Editor’s note: The following is a guest post from David White, go-to-market lead for AI and modern infrastructure at Google.
Companies often defer infrastructure modernization, believing it’s the financially responsible move. Yet, throughout my career, I’ve watched enterprises try to run 21st-century operations on last-century technology, only to struggle as more agile competitors pull ahead.
It’s like inheriting a farmhouse everyone loves, but when you plug in a new dishwasher, the circuits blow. To bring that farmhouse into modern living, you’ve got to start from the ground up.
The consequences of delay are evident across industries. Organizations that continue operating on outdated infrastructure find themselves unable to meet market demands, board expectations and customer needs. That’s why companies are finally recognizing they can’t keep kicking the can down the road, shifting modernization from a discretionary initiative to a required investment.
Once the company has committed to modernization, the immediate challenge becomes: where to start? With limited time and resources, you need a structured approach that maximizes impact while minimizing disruption. This is where strategic prioritization becomes essential.
I advocate for the “layers of the cake” approach: begin as far down the stack as possible, because each foundational improvement simplifies everything above it.
Start with the fundamental layer — networking, compute and storage infrastructure. This foundation makes data system modernization significantly easier, which in turn simplifies application modernization. Organizations that modernize out of sequence inevitably double their work, forced to repeatedly retool applications after changing the systems they run on.
With a solid foundation in place, the modernization journey itself can begin.
From migration to transformation
In my experience, successful transformations don’t happen all at once — they progress through distinct phases that build upon each other.
The journey often begins with pragmatic migration. Some enterprises modernize by choice; others are forced into it by circumstances — like getting out of a data center when the lease ends on a specific date.
While speed is critical, a rushed migration without a clear plan leads to unnecessary costs. Even during this initial move, look for light optimization opportunities: A virtual machine that needed 16 CPUs on aging hardware might perform optimally with just 8 in a modern environment.
With systems operating in their new environment, the focus naturally shifts to refinement and optimization.
Cloud platforms offer tools that identify over-provisioned resources. For Kubernetes clusters, fine-tune scaling parameters to eliminate waste. With storage, implement auto-tiering so that rarely accessed data automatically migrates to less expensive tiers.
While these optimizations deliver immediate cost benefits, they’re still just intermediate steps in a larger plan.

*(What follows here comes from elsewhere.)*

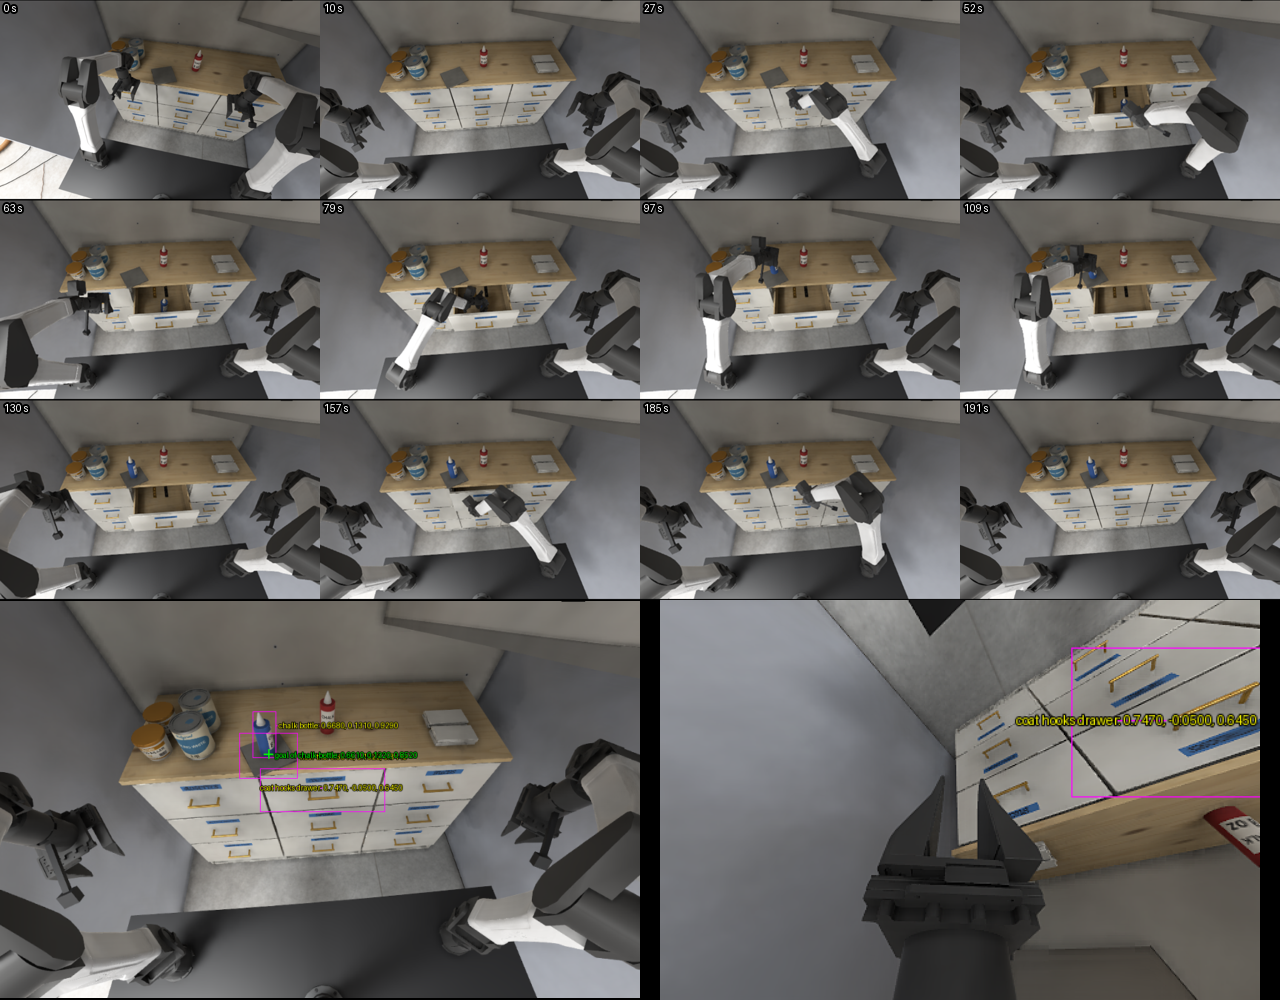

The true destination is business transformation through cloud-native innovation. This lets the company move beyond cloud as a data center to using serverless architectures and managed services. This liberates staff from routine maintenance, enabling teams to drive real business value rather than just keeping the lights on.
The financial framework
With an established modernization roadmap, the next challenge becomes securing the resources to execute it effectively. Success hinges on speaking the language of financial leadership and presenting a comprehensive view of risks, costs and benefits.
When building a business case, document everything that currently consumes budget — from system outages and service interruptions to overtime for emergency patching and staff hours spent maintaining legacy systems.
These are not abstract concerns: They represent real dollars that modernization can redirect toward innovation and growth. At the same time, be transparent about transition requirements. Modernization isn’t simply switching from a Ford to a Chevy — it requires genuine retraining and adaptation.
Look beyond immediate costs to long-term financial implications as well. Many enterprises don’t recognize how restrictive licensing agreements are until it’s too late. Effective cloud modernization requires choosing platforms that prioritize agility over vendor lock-in.
While cost reduction often initiates modernization discussions, true value emerges in broader outcomes:
- Operational improvements: Do systems require less managerial overhead while operating more reliably?
- Innovation velocity: Can new capabilities be deployed faster?
- Security posture: Has the organization moved from reactive to proactive?
- Customer experience: Are users benefiting from better performance, improved reliability and expanded capabilities?
These metrics translate directly to competitive advantage in the marketplace, top line revenue and deepened end customer relationships, often delivering greater long-term value than just the immediate cost savings.
Future-proofing investments
The real value of modernization is building the agility to embrace the unknown. You can’t predict which innovations will emerge in the next few years, but you can position the organization to adopt them quickly when they arrive.
Modernization isn’t some IT wish list item anymore. It’s the price of admission to compete in today’s global market. The companies that lean into modernization end up writing the rules for their sectors. Meanwhile, hesitant competitors find themselves perpetually playing catch-up, making increasingly desperate attempts to close the gap.
The era of incremental tweaks to legacy systems is over. Real transformation begins with infrastructure that accelerates rather than hinders innovation. Would you rather explain to your board why you’re investing in modernization now, or why competitors are consistently beating you to market later?
What’s at stake isn’t whether you can afford to modernize — it’s whether you can afford not to.